Naturally, the strong demand coupled with the short supply of competent labor has pushed up wages offered by call centers. It is not unusual for call centers to offer fresh graduates salaries as high as P25,000 a month. There are even companies that dangle signing bonuses to qualified workers. Those offerings are much higher than the minimum wage of P426 a day, but even with higher offers those call centers and other firms of that type cannot find enough qualified workers. The minimum wage comes to about $10 a day or about $1.25 an hour.

Look at the contrast with developed countries like the United States, where a shortage of manual labor has also boosted minimum wages. The minimum wage in California is $8 an hour, which is not the highest if compared to other US states but better than others like Wyoming. The minimum wage there is $5.15 an hour, except for those who receive tips, who receive about half of that. In the US federal system, each state determines the minimum wage rate.

We are not comparing the minimum wage of a developing country like the Philippines with that of the number one economy in the world. Rather, we are making the point that there are more ways to increase wages than mere government intervention. Besides the government mandating it, wages can also rise if there is sufficient high demand for workers, which has happened in the US and is happening in the local outsourcing sector. We hope that the government’s economic managers will pay more attention to that fact.

We recognize, though, that stimulating the economy takes time. Plus, political factors do come into play. And so it was not a surprise to hear a less popular President Benigno “Noynoy” Aquino 3rd pandering to labor groups on Labor Day, when he urged businesses to share their wealth with their workers.

Following that, the regional tripartite board in Metro Manila increased the cost of living allowance, or COLA, by $22 a day. Proponents of a wage hike were disappointed, citing rising pump prices that put inflationary pressure on basic commodities. Unfortunately, the COLA increase stands even as the world prices of oil have been subsiding lately.

Worse, some worry that raising the minimum wage might dampen economic growth that is largely being fueled by domestic business rather than foreign direct investments. In fact, foreign direct investments reportedly fell 70 percent in February compared to the same month the year before. Rising labor costs not only make the Philippines a less attractive investment destination, they also put pressure on local businesses on expansion—and job-generation—mode.
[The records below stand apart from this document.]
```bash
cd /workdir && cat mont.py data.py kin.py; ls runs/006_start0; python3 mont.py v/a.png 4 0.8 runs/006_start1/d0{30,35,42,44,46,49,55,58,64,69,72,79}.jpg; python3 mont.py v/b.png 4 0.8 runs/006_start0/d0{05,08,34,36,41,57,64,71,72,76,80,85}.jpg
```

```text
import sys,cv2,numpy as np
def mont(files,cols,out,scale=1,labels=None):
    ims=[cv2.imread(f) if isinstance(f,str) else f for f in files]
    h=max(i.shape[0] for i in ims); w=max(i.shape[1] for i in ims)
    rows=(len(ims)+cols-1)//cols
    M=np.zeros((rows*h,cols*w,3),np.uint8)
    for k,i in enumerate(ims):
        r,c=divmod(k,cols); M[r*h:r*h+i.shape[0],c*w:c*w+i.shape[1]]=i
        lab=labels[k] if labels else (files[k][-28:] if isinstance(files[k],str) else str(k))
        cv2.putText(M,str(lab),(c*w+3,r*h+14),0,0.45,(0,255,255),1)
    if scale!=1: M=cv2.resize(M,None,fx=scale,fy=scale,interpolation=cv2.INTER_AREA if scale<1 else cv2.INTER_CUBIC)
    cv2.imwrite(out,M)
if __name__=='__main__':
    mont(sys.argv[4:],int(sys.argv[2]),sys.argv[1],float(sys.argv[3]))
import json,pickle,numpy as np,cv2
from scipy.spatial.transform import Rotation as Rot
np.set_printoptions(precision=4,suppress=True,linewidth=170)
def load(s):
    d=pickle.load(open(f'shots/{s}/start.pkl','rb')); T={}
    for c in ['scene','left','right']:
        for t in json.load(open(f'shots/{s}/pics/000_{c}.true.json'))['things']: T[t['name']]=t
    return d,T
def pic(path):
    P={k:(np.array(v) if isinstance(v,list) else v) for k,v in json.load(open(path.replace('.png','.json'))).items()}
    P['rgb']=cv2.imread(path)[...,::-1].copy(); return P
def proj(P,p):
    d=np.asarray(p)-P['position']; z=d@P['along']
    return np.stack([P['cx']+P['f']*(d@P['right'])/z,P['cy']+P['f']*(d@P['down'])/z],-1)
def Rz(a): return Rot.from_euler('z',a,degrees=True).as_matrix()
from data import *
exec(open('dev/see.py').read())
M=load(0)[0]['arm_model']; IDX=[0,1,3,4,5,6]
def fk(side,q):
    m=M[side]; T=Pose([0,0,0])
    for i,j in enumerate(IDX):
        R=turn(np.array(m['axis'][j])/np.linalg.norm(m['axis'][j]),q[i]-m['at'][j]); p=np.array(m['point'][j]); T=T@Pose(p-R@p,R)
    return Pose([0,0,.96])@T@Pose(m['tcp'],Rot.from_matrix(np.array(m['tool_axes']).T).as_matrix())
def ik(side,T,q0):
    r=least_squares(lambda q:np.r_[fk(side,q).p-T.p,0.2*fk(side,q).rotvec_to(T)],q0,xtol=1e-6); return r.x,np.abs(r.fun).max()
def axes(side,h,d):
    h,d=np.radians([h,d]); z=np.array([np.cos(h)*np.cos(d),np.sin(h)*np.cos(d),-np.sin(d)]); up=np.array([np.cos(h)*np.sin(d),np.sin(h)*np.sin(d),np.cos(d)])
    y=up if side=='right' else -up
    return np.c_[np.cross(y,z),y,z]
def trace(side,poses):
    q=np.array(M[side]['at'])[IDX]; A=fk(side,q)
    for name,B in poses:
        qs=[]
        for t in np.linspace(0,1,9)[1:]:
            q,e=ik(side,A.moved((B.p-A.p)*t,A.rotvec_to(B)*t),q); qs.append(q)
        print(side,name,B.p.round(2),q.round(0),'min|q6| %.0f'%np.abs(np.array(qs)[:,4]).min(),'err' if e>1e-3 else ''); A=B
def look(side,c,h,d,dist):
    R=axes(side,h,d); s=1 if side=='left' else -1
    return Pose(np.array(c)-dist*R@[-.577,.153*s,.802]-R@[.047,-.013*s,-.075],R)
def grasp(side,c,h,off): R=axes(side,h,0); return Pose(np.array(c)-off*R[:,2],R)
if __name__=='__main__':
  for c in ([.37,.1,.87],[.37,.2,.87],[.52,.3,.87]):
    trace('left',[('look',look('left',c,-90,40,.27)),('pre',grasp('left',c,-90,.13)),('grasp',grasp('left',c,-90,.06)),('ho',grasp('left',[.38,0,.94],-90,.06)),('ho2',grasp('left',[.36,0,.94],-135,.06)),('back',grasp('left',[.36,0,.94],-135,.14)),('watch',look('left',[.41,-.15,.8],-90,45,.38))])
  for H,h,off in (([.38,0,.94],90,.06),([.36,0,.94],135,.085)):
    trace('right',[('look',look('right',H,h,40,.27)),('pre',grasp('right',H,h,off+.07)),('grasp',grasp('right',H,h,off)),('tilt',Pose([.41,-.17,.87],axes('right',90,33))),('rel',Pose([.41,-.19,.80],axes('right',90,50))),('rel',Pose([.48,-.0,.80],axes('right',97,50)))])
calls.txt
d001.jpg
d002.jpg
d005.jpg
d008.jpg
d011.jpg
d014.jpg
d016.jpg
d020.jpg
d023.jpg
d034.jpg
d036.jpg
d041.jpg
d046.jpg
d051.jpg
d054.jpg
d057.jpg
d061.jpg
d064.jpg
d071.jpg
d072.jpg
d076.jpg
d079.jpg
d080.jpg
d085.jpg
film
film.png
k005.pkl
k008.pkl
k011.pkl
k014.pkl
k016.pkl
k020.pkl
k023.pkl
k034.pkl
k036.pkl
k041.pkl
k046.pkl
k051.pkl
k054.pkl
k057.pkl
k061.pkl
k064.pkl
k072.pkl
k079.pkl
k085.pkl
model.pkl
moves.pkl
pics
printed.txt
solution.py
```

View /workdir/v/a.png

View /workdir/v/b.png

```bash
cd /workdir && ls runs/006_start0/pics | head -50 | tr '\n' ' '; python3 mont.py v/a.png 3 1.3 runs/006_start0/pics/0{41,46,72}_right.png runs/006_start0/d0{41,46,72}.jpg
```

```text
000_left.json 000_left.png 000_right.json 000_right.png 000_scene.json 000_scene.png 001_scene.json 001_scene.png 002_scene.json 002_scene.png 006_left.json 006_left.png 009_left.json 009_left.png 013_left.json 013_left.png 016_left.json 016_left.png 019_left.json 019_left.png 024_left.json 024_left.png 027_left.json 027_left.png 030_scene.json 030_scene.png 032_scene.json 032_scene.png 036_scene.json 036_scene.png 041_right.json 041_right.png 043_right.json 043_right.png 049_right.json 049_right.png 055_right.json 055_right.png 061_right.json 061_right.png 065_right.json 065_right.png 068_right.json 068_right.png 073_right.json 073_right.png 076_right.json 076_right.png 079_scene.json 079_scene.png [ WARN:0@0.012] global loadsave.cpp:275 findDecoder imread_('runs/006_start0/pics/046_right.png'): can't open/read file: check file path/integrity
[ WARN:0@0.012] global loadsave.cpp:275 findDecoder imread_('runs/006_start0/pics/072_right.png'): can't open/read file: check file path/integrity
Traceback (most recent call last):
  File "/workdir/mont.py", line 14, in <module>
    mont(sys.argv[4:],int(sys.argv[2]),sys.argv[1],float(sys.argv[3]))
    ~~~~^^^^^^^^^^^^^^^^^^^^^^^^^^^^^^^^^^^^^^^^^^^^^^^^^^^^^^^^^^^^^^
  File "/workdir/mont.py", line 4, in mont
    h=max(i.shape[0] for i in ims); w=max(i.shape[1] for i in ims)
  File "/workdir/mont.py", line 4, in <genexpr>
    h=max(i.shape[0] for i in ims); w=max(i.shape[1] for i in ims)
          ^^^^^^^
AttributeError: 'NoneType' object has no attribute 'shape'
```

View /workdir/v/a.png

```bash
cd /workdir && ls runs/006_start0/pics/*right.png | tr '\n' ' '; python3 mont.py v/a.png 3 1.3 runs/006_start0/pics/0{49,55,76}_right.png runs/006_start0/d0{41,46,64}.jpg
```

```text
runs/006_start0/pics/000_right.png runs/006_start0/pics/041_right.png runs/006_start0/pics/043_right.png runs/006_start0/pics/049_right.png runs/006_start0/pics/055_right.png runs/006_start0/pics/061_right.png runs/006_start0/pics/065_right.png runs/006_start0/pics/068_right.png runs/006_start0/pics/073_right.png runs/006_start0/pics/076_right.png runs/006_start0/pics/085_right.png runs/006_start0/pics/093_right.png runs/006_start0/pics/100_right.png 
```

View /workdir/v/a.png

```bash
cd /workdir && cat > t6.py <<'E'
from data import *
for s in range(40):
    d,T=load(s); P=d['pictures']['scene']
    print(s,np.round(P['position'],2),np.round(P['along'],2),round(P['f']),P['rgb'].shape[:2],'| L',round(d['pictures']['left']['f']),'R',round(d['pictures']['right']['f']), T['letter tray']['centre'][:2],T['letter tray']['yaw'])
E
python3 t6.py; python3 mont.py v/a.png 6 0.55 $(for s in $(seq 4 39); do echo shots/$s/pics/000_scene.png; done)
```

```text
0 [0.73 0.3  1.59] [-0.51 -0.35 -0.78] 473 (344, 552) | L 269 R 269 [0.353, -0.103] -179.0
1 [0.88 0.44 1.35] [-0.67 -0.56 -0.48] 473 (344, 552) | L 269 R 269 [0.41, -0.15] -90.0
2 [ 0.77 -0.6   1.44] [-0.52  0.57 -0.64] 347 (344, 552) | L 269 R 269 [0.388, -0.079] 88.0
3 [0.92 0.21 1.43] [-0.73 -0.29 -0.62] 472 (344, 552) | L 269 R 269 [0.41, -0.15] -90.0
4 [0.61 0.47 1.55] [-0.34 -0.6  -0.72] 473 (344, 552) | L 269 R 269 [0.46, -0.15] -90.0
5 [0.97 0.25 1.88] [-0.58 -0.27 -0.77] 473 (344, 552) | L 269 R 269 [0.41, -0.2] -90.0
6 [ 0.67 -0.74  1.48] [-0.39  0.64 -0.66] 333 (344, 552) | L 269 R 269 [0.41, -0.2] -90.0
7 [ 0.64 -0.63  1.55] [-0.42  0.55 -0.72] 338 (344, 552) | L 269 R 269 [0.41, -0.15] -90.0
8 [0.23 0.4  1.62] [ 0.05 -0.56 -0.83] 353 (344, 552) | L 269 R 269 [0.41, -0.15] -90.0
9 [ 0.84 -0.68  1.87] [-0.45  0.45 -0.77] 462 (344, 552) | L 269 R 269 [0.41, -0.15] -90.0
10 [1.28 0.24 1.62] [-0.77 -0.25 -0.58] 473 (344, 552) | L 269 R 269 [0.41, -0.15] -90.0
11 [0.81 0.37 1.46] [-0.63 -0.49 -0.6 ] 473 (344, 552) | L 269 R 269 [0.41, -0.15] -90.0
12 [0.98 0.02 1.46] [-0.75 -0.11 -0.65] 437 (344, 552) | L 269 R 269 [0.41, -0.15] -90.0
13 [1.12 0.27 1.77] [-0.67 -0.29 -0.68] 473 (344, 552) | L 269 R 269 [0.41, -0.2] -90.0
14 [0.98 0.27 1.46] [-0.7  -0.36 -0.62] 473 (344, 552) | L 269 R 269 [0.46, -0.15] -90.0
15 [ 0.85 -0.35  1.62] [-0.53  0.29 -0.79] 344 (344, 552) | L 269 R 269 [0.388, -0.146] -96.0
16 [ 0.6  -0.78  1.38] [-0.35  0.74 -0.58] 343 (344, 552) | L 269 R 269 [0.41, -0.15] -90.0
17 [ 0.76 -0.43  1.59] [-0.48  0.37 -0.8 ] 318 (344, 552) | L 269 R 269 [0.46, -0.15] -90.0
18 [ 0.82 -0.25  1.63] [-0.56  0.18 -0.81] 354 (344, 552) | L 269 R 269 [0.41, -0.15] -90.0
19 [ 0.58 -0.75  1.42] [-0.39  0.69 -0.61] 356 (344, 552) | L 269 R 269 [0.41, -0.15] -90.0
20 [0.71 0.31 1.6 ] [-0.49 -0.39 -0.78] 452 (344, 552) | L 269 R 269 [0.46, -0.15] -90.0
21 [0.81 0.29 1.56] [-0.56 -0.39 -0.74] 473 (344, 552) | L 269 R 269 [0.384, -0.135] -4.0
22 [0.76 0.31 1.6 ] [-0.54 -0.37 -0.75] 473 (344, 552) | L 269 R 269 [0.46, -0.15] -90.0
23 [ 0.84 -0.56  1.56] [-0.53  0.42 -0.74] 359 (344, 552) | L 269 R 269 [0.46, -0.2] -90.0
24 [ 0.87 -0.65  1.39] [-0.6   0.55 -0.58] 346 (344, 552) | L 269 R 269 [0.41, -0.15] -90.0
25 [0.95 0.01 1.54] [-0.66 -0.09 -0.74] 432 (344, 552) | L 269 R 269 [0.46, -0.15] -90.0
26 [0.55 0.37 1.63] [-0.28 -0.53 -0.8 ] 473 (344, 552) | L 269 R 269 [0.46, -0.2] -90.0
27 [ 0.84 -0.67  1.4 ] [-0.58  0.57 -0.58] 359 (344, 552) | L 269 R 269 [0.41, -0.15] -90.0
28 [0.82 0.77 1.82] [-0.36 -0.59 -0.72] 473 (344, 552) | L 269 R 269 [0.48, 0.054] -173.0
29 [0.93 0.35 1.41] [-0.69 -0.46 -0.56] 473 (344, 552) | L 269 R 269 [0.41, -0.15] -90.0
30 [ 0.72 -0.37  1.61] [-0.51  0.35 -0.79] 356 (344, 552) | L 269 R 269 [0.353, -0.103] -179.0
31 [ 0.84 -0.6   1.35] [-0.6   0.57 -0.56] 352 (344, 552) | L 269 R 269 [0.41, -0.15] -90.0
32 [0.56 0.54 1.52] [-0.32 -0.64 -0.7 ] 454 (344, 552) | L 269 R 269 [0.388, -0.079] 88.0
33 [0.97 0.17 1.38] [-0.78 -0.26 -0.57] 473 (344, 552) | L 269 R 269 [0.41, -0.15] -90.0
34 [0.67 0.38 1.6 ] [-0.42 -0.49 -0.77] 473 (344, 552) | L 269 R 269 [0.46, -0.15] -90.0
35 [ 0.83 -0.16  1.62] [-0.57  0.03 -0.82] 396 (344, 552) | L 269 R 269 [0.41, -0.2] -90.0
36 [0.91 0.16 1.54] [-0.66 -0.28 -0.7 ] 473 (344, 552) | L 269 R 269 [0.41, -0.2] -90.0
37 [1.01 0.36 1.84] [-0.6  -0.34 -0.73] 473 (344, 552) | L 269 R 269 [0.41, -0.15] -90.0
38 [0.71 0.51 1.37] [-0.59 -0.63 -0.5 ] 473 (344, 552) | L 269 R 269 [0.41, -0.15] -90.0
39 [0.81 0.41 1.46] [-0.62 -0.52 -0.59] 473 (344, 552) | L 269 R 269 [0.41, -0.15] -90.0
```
MSMEs can boost labor demand
Of course, growing the economy is no easy task, definitely easier said than done. President Aquino seems to be banking on his Public Private Partnership (PPP) program to grow the economy, but it has been too slow getting off the starting blocks. Still, he and his economic managers should push that, but with a lot more urgency.

Perhaps President Aquino should also consider other strategies, such as developing micro, small and medium enterprises, or MSMEs, as a major engine of growth. Consider the following statistics: MSMEs make up 99.6 percent or more than 777,300 of all registered companies in the Philippines, according the Department of Trade and Industry website. Large firms, which those with assets worth at least P100 million or employ at least 200 people, make up only 0.4 percent or barely more than 3,000 companies.

In 2009, MSMEs accounted for 63.2 percent of all the jobs generated, according to the Trade department. Of that figure, 30.4 percent or more than 1.7 million jobs were generated by micro enterprises, 25.5 percent or nearly 1.5 million by small enterprises, and 7.3 percent or more than 400,000 by medium enterprises.

Granted, the Trade department under Sec. Gregory Domingo is continuing programs that help MSMEs. However, we would like to see President Aquino and his economic managers pay greater attention to the development of MSMEs so that these can become an even more potent force driving job generation. With more jobs, the demand for workers should also increase. Besides that, we think Filipinos should shift their mindset from focusing on getting a job to starting a business.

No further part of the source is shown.